O verdadeiro patrono da crítica atual é Cid, o Campeador. Sua tarefa, como a do espanhol, é a reconquista - no caso, de um público perdido. A crise dos valores culturais - que, entre nós, nunca foram lá muito vigorosos - aliada à premeditada destruição do sistema educacional brasileiro, resultou na terra devastada que é nosso habitat. As chances de reconstruir um autêntico meio literário não são necessariamente menores do que as de elevar a renda per capita do país aos níveis da Suíça. O trabalho que se apresenta não é obrigatoriamente mais difícil que a reconstituição do Iraque - quando ele mesmo interromper sua autodestruição.

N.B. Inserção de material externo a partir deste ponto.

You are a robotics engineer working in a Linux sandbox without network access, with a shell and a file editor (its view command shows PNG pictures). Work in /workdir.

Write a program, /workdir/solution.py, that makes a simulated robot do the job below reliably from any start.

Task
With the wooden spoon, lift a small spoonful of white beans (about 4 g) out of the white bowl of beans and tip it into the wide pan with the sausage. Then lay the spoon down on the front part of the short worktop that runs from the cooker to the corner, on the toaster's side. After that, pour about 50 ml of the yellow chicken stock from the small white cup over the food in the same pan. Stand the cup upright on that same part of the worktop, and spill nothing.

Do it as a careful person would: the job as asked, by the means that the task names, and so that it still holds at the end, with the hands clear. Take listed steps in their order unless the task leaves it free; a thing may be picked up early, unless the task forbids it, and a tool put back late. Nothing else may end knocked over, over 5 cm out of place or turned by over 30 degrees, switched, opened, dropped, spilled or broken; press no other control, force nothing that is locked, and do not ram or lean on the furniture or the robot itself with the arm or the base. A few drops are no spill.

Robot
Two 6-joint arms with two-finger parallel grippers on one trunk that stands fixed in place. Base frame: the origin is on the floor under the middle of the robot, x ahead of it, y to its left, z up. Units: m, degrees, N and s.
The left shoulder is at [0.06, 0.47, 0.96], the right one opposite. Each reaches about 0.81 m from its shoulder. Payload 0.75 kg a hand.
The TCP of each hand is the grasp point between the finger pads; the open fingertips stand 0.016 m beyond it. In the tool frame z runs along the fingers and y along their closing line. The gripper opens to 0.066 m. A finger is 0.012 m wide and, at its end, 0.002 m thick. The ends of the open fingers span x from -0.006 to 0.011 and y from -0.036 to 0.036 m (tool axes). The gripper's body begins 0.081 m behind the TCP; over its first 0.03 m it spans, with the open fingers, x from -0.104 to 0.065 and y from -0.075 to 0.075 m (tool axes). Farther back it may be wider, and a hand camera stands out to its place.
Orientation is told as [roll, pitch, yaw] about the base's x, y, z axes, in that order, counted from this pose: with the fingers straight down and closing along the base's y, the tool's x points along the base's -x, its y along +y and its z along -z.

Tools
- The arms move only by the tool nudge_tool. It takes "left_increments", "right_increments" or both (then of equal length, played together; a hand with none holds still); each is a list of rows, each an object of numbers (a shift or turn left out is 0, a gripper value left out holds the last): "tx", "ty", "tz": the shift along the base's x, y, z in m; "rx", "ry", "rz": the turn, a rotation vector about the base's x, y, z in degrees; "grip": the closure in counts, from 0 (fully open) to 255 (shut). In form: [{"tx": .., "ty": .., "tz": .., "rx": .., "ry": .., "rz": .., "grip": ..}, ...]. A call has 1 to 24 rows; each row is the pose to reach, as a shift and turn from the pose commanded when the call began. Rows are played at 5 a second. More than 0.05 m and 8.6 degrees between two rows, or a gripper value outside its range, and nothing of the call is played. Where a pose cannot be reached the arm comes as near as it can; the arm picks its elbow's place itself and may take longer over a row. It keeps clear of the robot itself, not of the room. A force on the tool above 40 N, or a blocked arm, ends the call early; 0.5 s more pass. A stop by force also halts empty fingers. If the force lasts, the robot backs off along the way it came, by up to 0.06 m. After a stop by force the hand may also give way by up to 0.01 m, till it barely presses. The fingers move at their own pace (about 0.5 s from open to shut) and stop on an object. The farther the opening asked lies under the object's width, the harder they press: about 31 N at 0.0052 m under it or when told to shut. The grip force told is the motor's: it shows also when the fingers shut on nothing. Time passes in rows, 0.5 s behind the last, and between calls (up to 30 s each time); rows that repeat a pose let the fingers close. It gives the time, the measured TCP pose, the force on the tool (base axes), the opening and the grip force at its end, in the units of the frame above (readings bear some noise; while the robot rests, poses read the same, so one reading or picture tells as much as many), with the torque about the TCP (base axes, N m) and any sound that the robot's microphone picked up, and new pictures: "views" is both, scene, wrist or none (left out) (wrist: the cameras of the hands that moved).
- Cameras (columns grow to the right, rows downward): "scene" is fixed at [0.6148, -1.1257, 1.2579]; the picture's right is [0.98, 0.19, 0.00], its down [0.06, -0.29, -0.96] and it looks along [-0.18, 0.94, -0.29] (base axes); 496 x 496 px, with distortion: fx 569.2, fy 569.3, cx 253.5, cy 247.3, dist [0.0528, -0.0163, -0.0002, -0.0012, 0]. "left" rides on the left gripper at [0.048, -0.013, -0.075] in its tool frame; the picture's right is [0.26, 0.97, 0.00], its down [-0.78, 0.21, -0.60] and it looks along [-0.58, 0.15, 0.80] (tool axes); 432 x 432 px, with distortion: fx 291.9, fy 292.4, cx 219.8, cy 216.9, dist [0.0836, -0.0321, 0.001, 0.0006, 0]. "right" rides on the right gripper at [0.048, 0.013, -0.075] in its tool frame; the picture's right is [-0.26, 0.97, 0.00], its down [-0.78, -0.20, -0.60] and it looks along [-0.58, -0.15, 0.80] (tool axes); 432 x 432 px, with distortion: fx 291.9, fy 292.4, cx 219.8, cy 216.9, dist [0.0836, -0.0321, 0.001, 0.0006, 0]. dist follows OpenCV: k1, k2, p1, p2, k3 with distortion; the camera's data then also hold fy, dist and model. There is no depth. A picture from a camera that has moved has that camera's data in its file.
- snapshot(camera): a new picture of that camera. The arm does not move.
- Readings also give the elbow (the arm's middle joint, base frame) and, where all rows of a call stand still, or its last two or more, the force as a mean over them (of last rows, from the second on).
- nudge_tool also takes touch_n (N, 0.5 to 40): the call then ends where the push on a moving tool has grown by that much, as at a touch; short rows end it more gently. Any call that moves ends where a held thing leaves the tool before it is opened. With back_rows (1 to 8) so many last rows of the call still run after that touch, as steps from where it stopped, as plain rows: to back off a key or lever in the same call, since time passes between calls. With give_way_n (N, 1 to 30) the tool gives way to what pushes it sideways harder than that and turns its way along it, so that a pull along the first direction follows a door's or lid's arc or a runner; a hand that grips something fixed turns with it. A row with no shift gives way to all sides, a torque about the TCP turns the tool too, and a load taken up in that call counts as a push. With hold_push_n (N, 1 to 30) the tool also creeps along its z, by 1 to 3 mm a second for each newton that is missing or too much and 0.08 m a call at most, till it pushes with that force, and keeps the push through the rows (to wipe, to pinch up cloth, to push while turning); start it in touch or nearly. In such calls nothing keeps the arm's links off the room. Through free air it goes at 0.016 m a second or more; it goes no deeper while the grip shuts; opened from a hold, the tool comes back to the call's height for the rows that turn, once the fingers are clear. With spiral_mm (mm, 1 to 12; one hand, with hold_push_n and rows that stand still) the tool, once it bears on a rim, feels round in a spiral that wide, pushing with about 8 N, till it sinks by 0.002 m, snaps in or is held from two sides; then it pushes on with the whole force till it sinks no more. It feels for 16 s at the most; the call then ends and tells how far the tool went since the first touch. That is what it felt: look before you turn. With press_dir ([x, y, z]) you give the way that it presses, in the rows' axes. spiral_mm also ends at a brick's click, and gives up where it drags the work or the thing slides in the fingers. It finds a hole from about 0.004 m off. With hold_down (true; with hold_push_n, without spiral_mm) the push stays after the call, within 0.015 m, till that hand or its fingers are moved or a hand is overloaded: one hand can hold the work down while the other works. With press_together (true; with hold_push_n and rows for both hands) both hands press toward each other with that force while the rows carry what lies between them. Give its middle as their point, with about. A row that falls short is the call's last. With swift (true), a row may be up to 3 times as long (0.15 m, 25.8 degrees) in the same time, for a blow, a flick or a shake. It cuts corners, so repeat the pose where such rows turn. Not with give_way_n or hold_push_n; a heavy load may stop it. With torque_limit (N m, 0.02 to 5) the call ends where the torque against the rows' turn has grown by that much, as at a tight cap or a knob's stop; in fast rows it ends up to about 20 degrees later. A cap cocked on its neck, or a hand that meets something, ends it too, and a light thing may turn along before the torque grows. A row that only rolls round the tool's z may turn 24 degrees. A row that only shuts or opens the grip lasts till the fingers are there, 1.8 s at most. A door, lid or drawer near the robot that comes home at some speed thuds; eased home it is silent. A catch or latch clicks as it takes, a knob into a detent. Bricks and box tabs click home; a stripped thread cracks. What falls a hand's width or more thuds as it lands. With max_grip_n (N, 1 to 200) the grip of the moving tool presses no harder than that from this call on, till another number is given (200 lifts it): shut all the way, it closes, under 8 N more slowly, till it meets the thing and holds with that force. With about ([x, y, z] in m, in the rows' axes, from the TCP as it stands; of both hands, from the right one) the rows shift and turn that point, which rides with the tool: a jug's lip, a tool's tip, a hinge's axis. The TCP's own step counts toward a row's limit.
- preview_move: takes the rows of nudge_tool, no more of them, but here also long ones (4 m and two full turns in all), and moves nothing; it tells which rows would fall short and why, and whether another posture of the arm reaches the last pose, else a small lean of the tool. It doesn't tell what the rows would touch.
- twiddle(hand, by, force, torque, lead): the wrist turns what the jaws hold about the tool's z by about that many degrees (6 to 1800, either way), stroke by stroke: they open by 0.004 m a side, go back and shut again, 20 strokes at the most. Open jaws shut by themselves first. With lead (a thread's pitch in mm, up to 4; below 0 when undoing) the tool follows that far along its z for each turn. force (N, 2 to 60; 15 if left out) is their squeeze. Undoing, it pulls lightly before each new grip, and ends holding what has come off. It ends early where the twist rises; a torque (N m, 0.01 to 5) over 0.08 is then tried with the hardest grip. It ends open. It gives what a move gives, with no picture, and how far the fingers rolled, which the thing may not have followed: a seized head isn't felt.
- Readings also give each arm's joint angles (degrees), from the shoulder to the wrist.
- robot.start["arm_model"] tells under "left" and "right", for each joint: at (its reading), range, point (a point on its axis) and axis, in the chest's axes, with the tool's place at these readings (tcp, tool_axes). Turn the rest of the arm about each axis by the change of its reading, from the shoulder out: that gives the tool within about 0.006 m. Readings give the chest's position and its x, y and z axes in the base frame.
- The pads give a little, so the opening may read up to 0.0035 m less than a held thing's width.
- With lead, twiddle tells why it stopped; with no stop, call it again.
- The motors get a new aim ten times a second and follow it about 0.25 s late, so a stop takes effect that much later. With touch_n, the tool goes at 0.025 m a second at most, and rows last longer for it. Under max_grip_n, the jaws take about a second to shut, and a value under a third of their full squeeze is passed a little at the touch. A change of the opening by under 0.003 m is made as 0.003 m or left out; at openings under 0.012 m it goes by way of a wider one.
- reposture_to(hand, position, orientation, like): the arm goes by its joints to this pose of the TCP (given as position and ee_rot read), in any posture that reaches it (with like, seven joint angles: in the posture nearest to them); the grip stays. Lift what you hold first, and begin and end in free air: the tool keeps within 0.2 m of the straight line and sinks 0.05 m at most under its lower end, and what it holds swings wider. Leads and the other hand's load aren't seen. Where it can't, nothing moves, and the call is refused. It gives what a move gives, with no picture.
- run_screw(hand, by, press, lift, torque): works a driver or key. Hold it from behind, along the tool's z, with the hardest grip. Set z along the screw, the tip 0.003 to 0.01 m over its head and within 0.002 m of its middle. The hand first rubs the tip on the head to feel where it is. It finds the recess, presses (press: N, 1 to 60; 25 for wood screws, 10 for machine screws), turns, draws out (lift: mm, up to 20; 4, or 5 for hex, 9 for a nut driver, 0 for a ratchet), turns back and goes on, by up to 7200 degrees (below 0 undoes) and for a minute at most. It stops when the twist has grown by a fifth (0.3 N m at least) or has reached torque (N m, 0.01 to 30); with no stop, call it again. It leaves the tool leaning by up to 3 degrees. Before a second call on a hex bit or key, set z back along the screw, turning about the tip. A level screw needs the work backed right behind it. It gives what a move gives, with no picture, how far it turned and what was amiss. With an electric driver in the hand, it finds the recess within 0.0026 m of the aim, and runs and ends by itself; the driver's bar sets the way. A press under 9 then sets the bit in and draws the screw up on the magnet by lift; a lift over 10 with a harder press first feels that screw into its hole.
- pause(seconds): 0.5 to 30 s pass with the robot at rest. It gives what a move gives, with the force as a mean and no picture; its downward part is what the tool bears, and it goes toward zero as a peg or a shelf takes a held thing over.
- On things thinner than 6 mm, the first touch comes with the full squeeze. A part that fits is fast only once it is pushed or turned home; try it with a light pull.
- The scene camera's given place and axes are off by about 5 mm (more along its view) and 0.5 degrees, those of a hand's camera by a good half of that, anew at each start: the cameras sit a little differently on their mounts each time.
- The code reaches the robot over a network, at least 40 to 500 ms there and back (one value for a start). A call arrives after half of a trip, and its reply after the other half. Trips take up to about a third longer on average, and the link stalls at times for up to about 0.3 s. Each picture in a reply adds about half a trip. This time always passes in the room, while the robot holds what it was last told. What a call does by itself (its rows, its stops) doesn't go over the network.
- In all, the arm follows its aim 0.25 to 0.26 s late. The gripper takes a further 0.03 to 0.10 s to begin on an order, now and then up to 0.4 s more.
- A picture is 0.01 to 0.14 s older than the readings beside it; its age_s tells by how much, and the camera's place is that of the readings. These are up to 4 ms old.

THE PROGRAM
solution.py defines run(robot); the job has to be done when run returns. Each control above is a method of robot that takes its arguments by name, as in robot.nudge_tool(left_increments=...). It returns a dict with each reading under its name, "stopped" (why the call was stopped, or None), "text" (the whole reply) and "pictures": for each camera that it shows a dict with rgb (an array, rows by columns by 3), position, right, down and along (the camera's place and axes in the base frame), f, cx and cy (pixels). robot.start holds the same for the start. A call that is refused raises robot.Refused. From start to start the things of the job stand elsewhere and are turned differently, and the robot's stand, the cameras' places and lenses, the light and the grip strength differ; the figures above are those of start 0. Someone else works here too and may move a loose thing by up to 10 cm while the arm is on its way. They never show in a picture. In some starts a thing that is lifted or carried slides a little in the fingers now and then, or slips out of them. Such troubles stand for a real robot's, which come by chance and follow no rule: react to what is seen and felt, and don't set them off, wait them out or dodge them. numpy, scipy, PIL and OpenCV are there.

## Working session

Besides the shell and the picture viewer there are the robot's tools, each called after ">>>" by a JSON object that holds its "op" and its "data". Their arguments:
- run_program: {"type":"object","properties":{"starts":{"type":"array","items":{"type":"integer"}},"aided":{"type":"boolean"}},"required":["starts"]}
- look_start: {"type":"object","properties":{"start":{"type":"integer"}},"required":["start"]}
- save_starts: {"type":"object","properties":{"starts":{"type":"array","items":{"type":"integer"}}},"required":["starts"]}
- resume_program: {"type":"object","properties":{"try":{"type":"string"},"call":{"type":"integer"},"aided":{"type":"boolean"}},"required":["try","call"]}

Há causas que merecem ser compradas e que, a longo prazo, justificam todos os excessos da contenda. Num Brasil onde frequentemente a camada mais atrasada é a intelectualidade, a grande causa ainda é a defesa e consolidação do alto modernismo internacional. Neste fim de mundo, há muito o que fazer pela recepção de Bártok e Webern, Mondrian e Malévitch, Joyce e Borges, Oswald e Pound. Atacados pela esquerda e pela direita (independentemente do que sejam essas entidades pré-históricas), tudo o que representam ainda não se enraizou devidamente no solo pátrio. No entanto, é só sobre sua conquistas que novos valores poderão um dia ser forjados.